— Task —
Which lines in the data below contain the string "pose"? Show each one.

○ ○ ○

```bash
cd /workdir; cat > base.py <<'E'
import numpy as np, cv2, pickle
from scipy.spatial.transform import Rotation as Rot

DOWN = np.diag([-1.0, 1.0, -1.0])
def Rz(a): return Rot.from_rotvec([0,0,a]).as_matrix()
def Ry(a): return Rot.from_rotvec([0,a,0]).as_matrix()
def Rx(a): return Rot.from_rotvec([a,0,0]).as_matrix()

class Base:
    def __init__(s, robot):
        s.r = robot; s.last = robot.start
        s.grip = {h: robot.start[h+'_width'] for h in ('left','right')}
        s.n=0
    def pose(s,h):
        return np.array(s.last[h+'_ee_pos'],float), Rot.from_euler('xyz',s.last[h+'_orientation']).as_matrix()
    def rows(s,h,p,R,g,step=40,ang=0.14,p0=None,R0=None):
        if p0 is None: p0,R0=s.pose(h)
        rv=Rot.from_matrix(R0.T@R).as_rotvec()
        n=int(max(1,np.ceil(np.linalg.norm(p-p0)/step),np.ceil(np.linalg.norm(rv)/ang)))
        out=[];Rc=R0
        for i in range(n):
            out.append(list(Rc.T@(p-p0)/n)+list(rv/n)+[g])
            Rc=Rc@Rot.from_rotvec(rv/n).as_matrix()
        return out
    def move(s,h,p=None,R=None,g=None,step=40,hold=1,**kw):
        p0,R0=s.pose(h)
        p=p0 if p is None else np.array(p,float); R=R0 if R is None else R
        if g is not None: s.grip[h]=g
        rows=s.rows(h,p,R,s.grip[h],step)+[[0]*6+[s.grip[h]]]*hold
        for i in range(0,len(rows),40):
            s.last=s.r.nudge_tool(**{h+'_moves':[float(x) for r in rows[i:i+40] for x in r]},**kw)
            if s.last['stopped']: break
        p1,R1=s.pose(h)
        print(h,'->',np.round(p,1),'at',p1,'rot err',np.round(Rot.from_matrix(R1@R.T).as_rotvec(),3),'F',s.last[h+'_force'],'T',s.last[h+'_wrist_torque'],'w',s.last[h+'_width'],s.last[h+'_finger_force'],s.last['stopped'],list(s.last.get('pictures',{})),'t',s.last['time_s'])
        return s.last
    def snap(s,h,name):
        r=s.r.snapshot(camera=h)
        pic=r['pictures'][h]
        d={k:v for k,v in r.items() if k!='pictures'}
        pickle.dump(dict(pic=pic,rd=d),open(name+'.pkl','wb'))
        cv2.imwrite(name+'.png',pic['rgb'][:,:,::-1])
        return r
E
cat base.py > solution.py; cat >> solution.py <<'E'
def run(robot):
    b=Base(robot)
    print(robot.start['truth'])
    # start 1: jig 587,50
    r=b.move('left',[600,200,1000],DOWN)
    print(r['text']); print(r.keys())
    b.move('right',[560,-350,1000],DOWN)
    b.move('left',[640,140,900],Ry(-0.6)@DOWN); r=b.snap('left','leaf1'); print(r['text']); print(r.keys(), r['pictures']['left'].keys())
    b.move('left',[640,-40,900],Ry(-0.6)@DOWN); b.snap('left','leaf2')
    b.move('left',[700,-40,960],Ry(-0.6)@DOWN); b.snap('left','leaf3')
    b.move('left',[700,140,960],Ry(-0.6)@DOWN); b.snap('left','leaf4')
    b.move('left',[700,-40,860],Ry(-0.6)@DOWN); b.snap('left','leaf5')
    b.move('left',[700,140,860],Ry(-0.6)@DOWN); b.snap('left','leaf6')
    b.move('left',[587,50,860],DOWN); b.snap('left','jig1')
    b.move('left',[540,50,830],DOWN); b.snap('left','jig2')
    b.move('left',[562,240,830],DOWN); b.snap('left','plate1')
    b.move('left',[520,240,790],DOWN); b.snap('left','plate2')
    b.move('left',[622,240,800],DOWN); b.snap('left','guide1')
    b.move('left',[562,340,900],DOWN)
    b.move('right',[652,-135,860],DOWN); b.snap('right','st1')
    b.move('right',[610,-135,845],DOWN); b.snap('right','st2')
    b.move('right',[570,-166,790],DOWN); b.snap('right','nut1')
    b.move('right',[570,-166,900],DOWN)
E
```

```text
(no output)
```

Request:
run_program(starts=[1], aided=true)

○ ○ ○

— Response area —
    def pose(s,h):
        if p0 is None: p0,R0=s.pose(h)
        p0,R0=s.pose(h)
        p1,R1=s.pose(h)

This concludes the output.